Algunos de los más importantes ejemplos en España, además de Madrid,  lo protagonizan ciudades como Barcelona, donde los huertos urbanos también crecen desde hace años y están ahora en el centro de la nueva estrategia de política alimentaria del Consistorio. El pasado marzo anunciaba su apuesta por extender los huertos urbanos comunitarios, escolares y sociales así como la difusión de bancos de semillas de variedades locales.

Sevilla

También en Sevilla hay un potente programa de huertos urbanos en marcha. La capital andaluza quiere ser, según decía su alcalde Juan Espadas el pasado febrero, la capital «con la red de huertos urbanos más potente de España». El proyecto de la ciudad ha sido resumido en el documental Semillas en el asfalto. Actualmente la ciudad cuenta con 13 huertos y el proyecto es ampliarlo a 31.

Vitoria

Otra ciudad con una gran tradición de huertos urbanos es la capital de Álava.
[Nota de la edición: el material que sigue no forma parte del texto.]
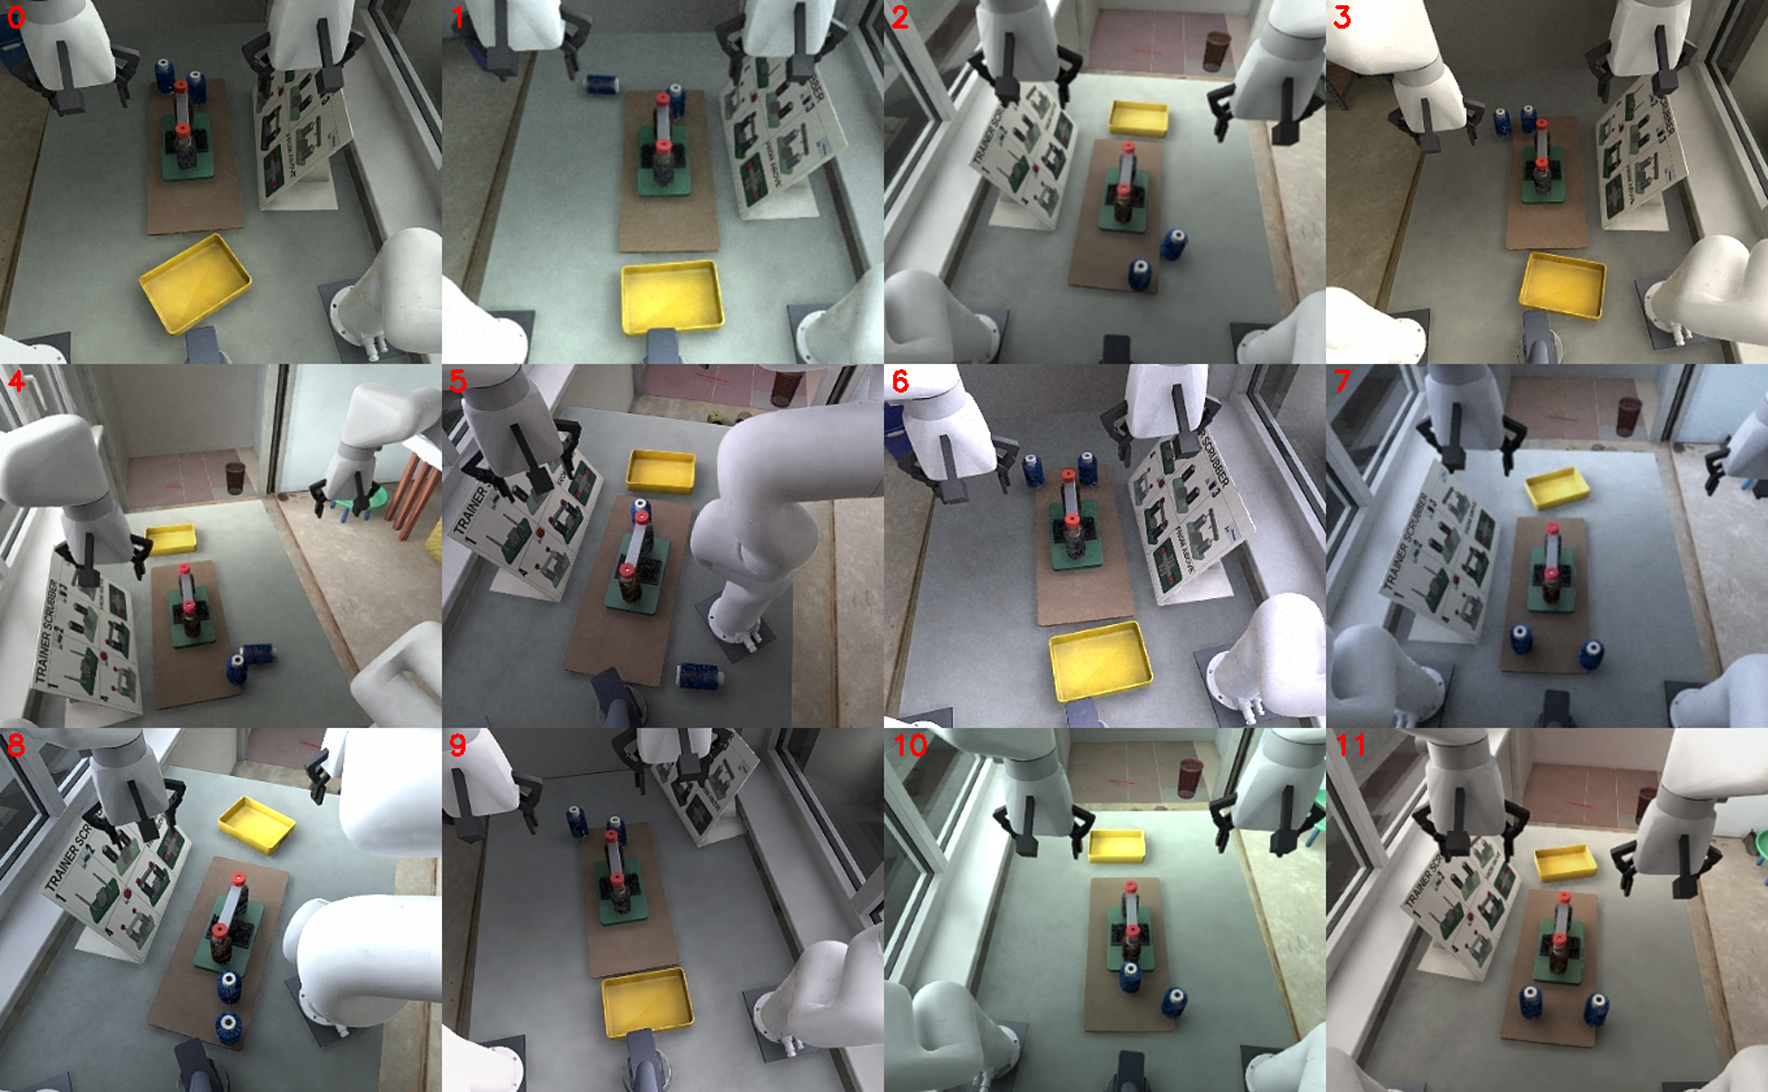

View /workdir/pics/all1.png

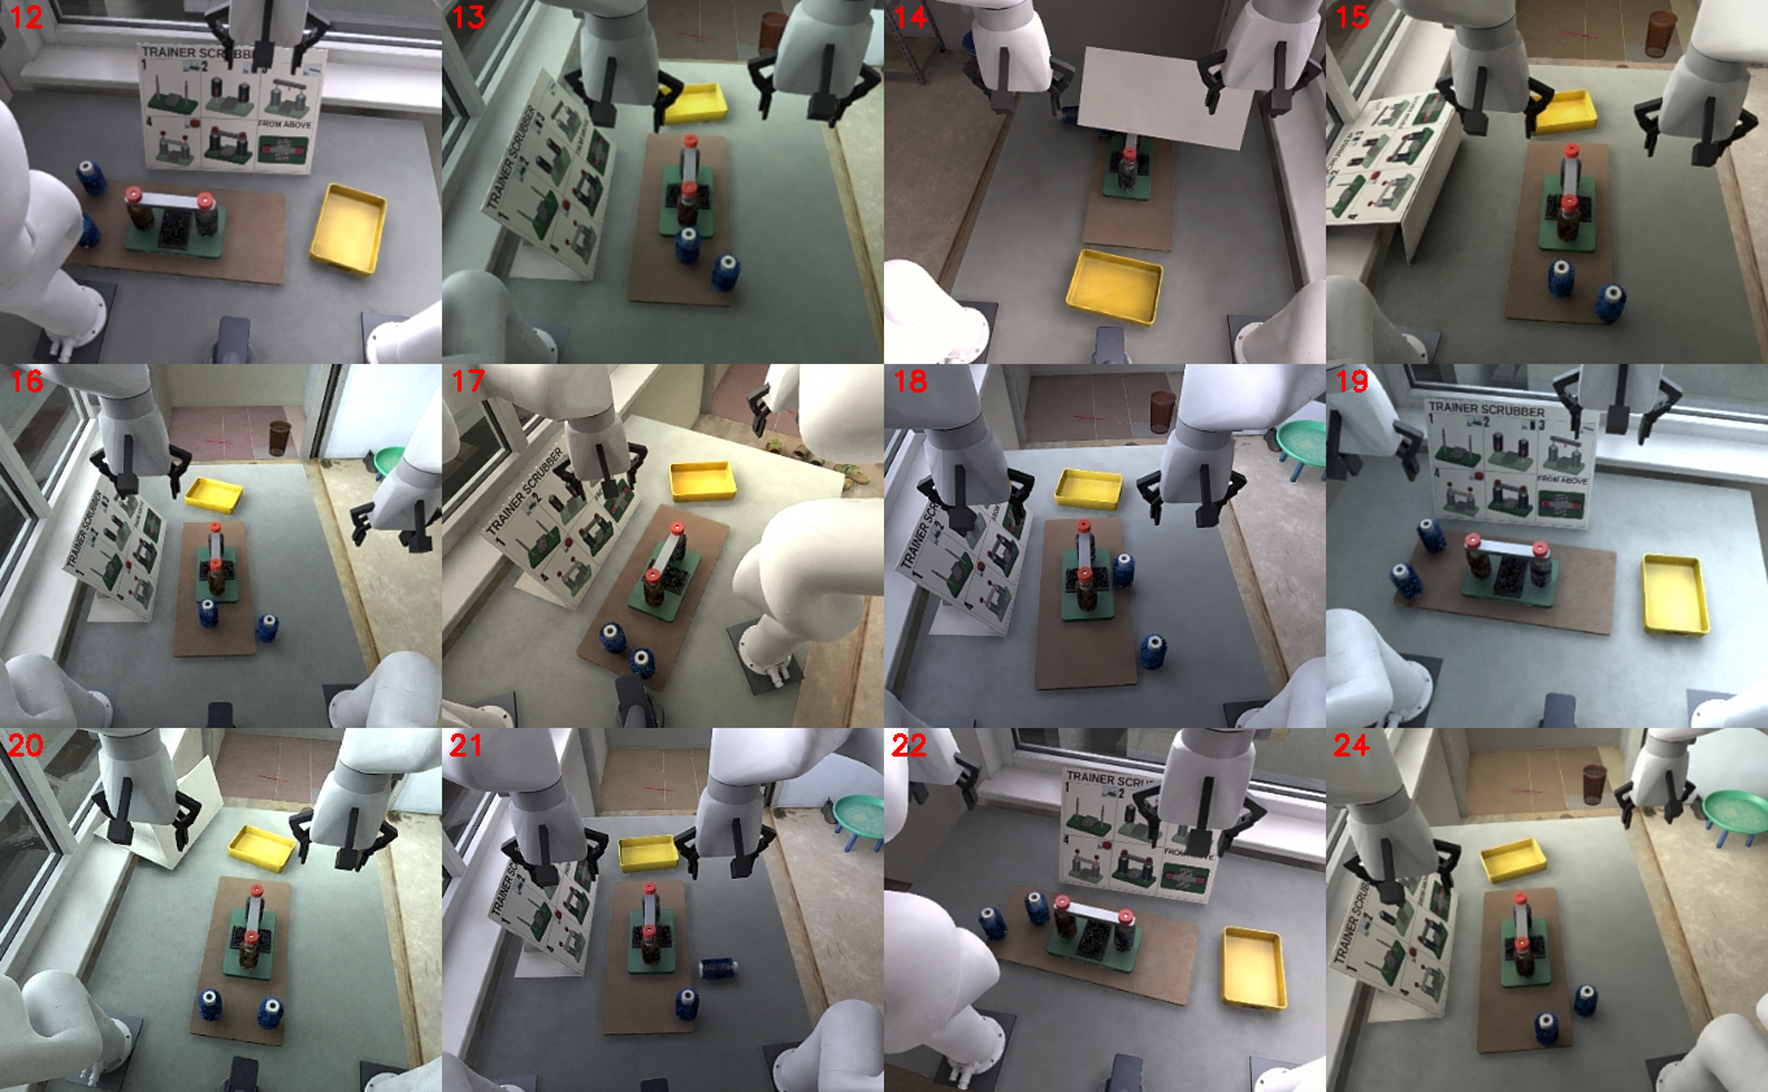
Vitoria cuenta con huertos municipales desde 1998, cuando surgieron ya como alternativa a los huertos familiares que habían proliferado de manera desordenada, algunos en zonas de dominio público. El Ayuntamiento ofrece las huertas a personas (que hayan hecho el curso municipal de horticultura ecológica) por cuatro años.  en base a las condiciones establecidas en la Ordenanza Municipal de uso de los Huertos Urbanos Municipales de Vitoria-Gasteiz. Las parcelas se ceden por un periodo de 4 años. Además, la ciudad cuenta con huertos de centros cívicos, escolares y de otras entidades.